My Literary Pedigree

I read The Atlantic pretty religiously each month (in other words, mostly on the toilet) and it always leaves me feeling both edified and inadequate. It's the book reviews. The depth of knowledge required to write -- let alone read -- a book review for The Atlantic is unnerving, even frightening.

This month, Christopher Hitchens takes on the novel A Hero of Our Time, by Mikhail Lermentov.

Who?

In his review of this newly translated book, Hitchens expresses a passing -- even deep -- knowledge of early-to-mid 19th Centrury Russian literature and culture, and strong enough familiarity with the author to write as if many Atlantic readers may well have picked up on Lermontov, who died in the 1840s. Maybe he's right. And should I now feel shame for choosing (and mostly ignoring) "Irish Lit" over "19th Century Russian Lit" back in college?
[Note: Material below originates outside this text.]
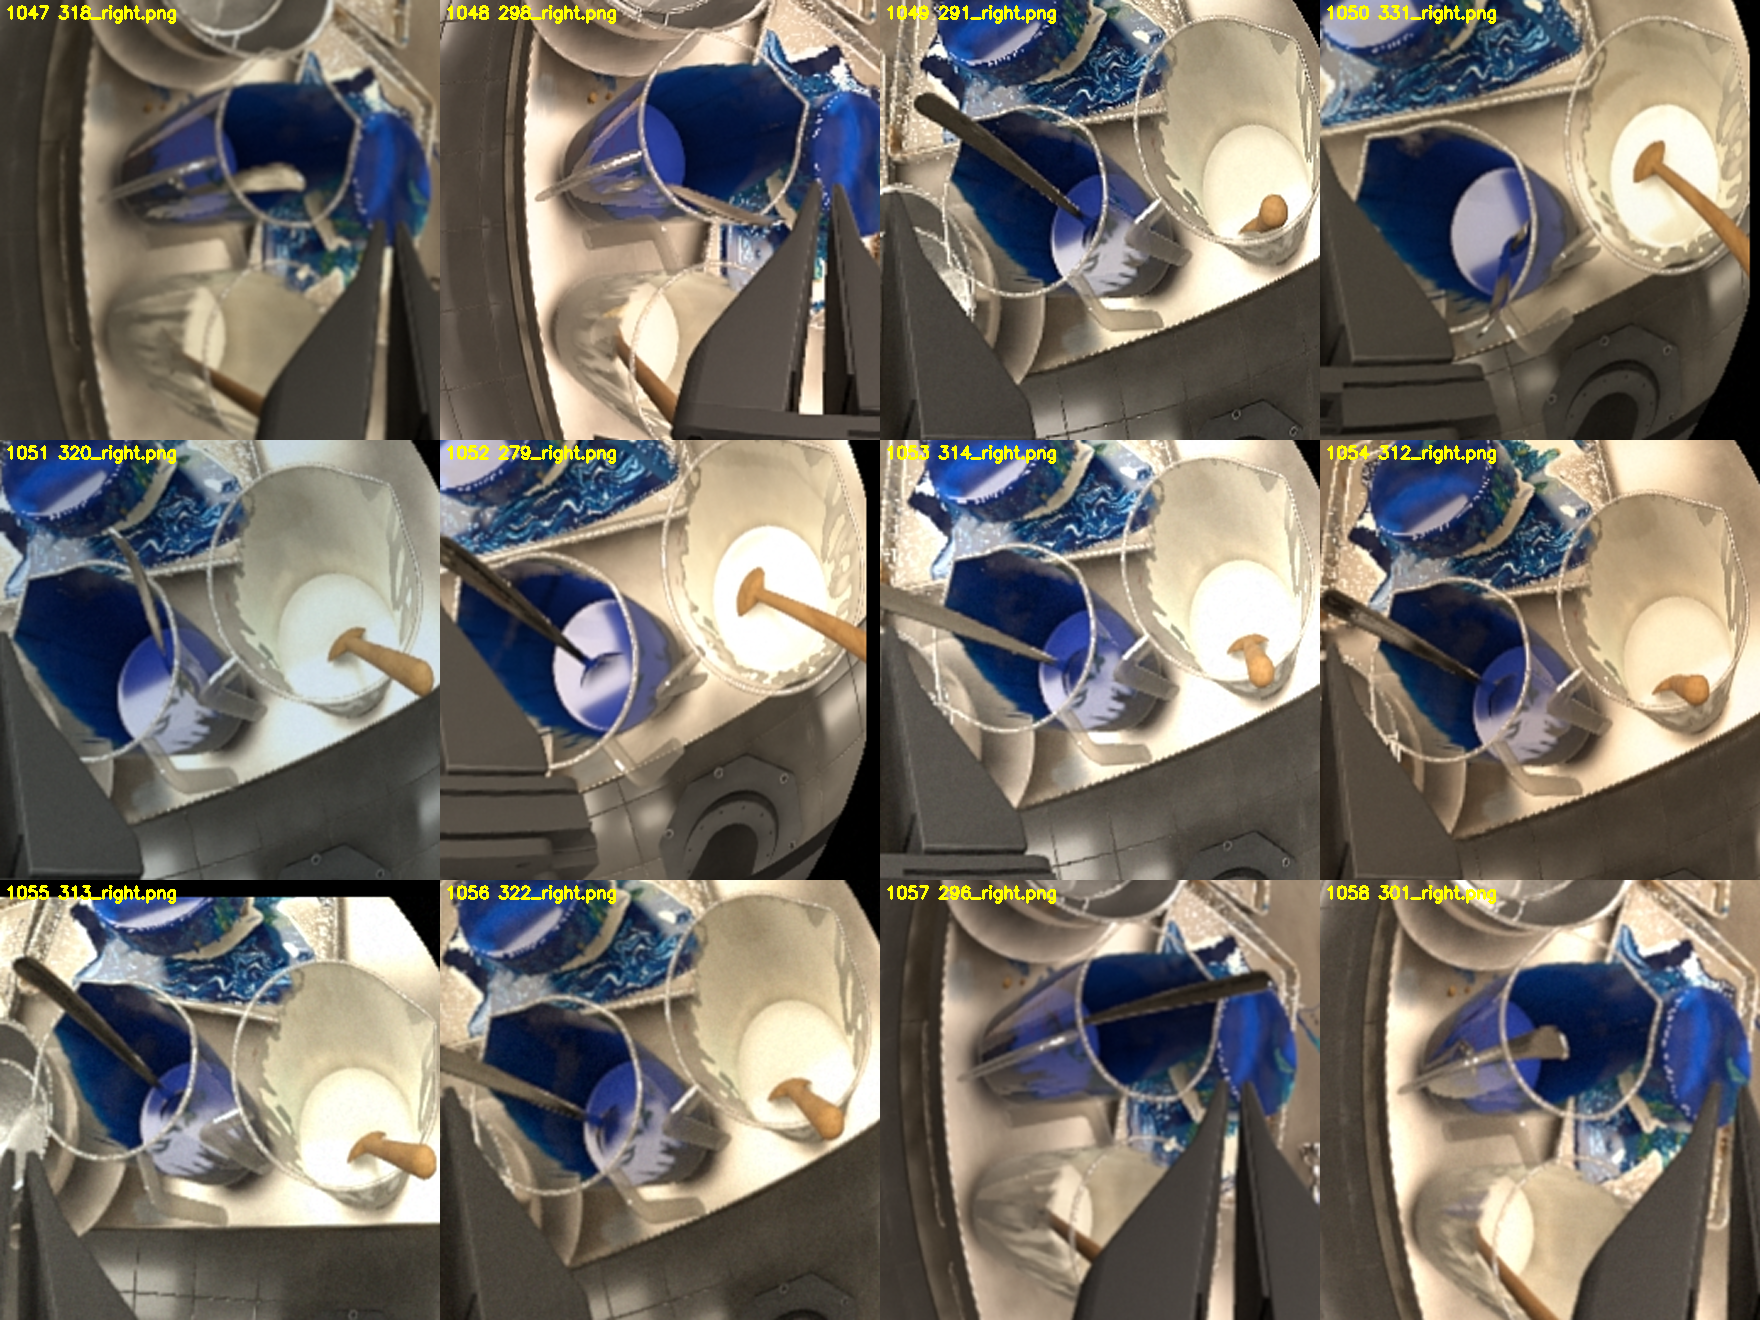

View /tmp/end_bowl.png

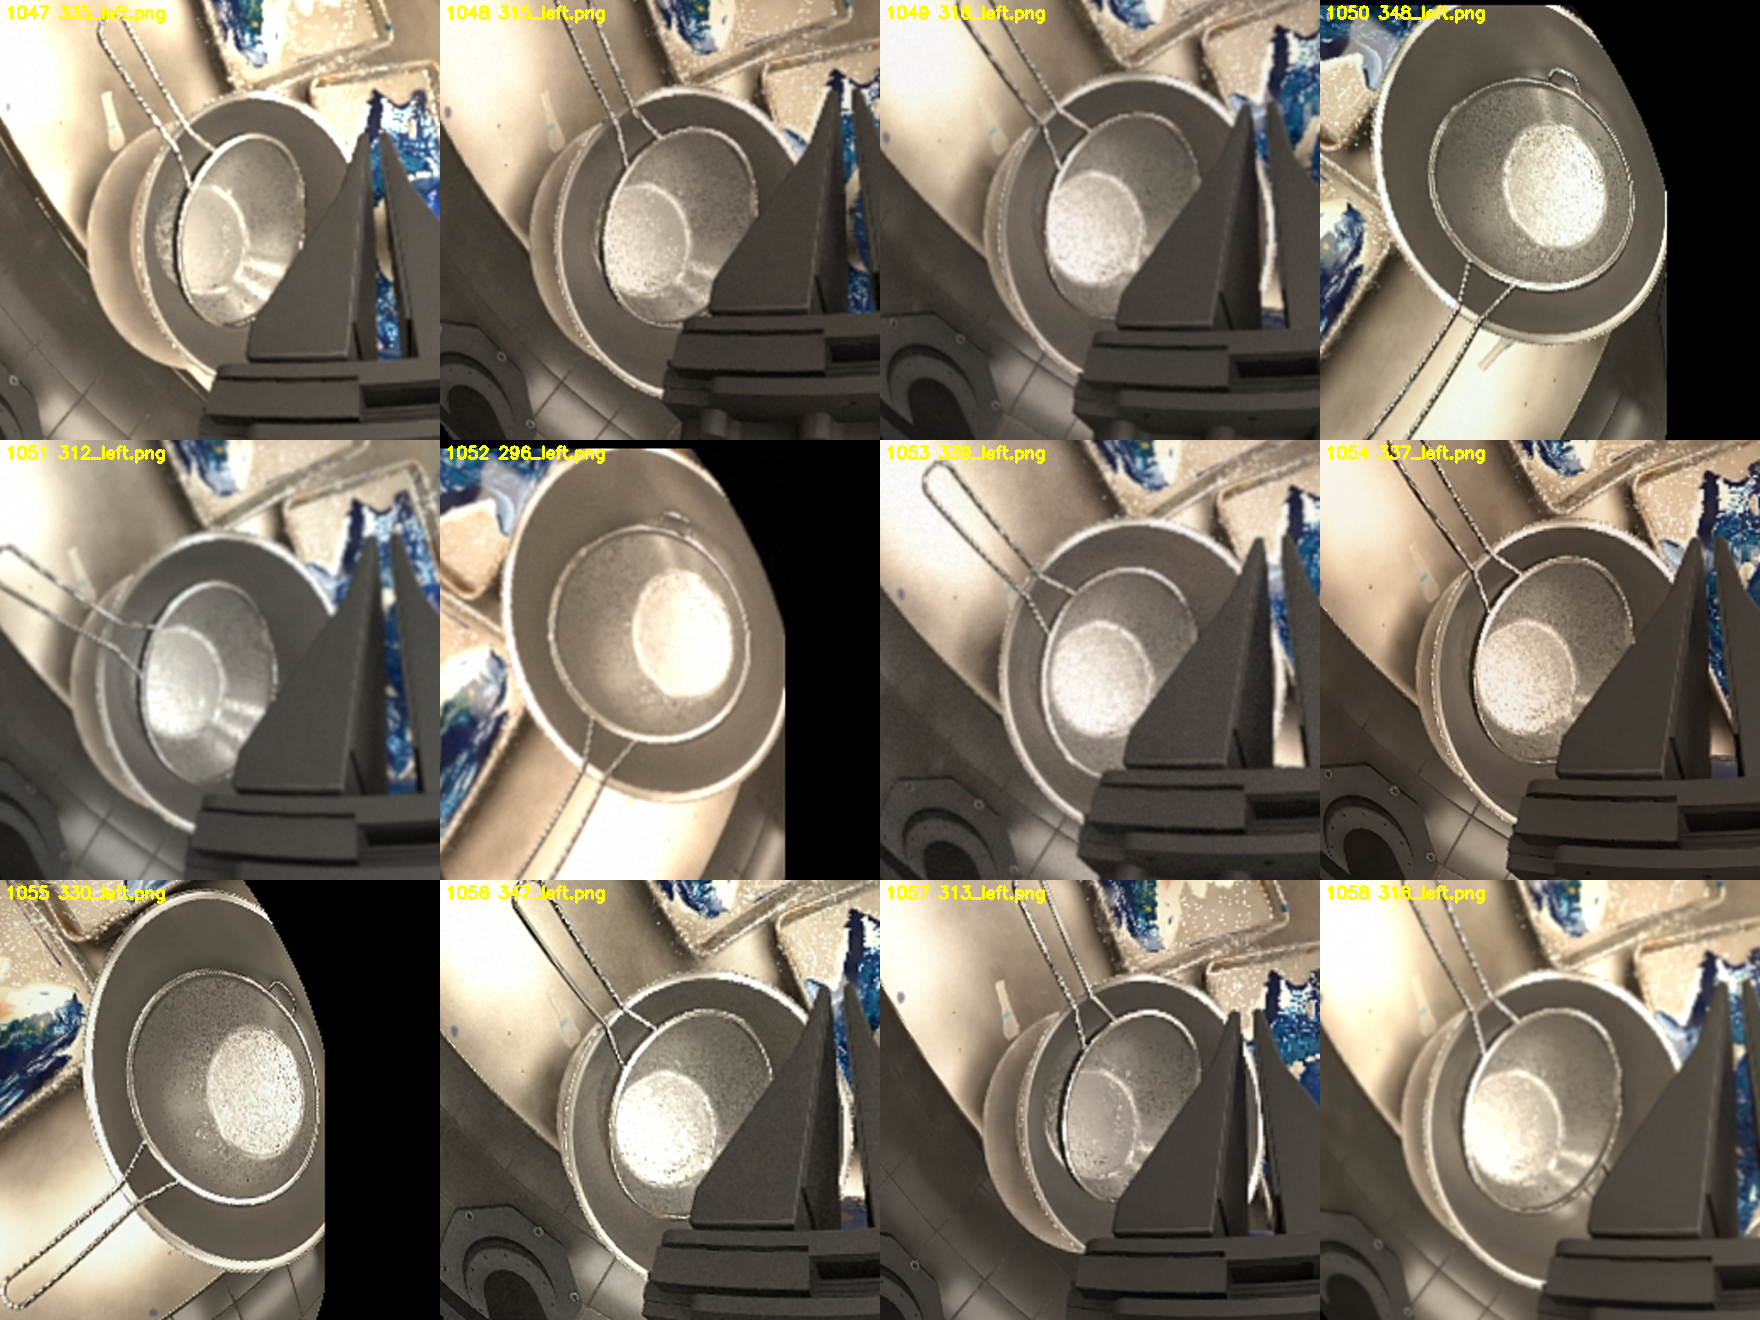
Now, Hitchens is a confirmed, and possibly reformed, leftist. So his Russophilia can be excused... but the man -- and most of his fellow Atlantic writers -- are a damn sight better read than I am. I'm learning to accept that. Frankly, I spent most of my high school years studying Marvel Comics circa 1977-1984 and -- through college -- Classic Science Fiction of the 1940s-1980s (Asimov, Heinlein and Pohl).

And perhaps if it came to that, I could write rings around Hitchens and his ilk if there were a call to review Heinlein's Job: A Comedy of Justice , the Dark Phoenix Saga or "Herbie the Robot".

You have to have something to hang your hat on... You can run from it, or you can embrace it... But...but... is there any money in it?